Thinking in the box

Thinking in the box
Mr Matteo Sutto, co-founder of Tate & Tonic, with some of the selected items for his customers. Tate & Tonic is an online concierge clothing and styling service which selects clothes and accessories for men based on their preferences and delivers them to the customers' homes in a box to take the hassle out of shopping.

Lazy men who hate to shop now have one fewer excuse not to look good.

Local start-up Tate & Tonic has come up with a service that does the work for you. All you have to do is fill up a questionnaire about your style preferences, which includes questions about your work wardrobe and favourite type of shoes.

A Tate & Tonic stylist will then select a few items, including clothes and accessories, which will be sent to your home. You can return the items that you do not want at no cost, within four days, and pay for those you decide to keep.

Shoppers can choose to receive between six and 10 items and prices can range from $400 to $1,000 in total.

Shirts, trousers and belts start from $50; shoes from $60; and jackets from $100.

Tate & Tonic founder Matteo Sutto, an Italian based in Singapore for the last two years, says: "In general, men are less fashion savvy than women; we like a little guidance.

"I think most guys would agree that shopping is quite time-consuming. Personally, if I have the weekend off, I'm not going to spend the whole afternoon along Orchard Road trying clothes."

Not for women

Tate & Tonic is the first service of its kind in Singapore, but similar online concierge clothing services are available in the United States.

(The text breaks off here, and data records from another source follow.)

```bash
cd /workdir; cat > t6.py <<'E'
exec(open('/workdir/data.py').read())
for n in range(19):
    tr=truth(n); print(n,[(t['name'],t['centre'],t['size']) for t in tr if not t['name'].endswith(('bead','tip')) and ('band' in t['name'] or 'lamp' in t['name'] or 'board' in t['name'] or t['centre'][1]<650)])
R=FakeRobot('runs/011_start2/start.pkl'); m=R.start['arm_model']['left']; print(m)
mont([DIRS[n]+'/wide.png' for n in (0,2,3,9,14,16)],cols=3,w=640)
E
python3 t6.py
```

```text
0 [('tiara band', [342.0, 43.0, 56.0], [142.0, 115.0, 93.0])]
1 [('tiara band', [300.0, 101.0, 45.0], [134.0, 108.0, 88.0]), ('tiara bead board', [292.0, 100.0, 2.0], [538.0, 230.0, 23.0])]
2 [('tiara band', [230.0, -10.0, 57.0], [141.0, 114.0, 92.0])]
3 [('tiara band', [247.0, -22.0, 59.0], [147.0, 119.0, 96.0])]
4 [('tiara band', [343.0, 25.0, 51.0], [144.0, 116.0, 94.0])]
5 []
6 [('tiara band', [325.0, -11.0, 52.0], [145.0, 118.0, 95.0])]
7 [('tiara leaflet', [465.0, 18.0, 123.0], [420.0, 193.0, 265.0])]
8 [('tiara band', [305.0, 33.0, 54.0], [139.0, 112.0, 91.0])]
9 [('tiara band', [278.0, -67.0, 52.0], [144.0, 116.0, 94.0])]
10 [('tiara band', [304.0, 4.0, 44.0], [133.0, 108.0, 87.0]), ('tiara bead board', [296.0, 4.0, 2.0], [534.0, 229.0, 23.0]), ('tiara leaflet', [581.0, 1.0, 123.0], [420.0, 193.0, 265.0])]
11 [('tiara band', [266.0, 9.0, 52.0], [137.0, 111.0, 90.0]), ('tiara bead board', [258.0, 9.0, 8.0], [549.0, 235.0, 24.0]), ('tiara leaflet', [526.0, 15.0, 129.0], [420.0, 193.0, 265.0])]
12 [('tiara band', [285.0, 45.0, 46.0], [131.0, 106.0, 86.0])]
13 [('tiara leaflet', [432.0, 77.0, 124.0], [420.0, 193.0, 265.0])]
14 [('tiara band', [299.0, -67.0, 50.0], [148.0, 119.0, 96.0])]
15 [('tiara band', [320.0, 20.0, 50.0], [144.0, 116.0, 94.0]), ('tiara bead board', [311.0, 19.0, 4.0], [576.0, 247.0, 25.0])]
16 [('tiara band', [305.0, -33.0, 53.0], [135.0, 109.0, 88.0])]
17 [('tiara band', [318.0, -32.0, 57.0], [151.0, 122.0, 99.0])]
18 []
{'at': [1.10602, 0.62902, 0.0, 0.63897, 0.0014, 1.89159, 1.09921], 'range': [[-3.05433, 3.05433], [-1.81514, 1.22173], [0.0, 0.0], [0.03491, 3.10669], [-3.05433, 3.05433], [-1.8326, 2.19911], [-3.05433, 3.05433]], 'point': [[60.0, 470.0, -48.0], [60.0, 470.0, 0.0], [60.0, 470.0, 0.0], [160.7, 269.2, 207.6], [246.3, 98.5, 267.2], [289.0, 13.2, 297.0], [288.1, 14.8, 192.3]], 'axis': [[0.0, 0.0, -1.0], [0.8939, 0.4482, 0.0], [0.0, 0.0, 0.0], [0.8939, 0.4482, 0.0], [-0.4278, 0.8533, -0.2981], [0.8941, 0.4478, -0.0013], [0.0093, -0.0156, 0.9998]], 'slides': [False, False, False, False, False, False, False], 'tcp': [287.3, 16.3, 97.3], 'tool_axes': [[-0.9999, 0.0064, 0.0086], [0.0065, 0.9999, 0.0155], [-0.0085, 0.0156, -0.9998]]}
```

The 30-year-old entrepreneur, who was previously a marketing director at online multi-label retailer Zalora here, co-founded the business in April last year with his older brother Ludo, 35, who is based in London.

They hope to introduce a different side of online shopping - one where all the browsing and trawling through pages of merchandise is done away with.

"The problem online is that there are just way too many options. Sometimes, I would find myself with 30 different tabs open and have no idea what to get," says the younger Mr Sutto.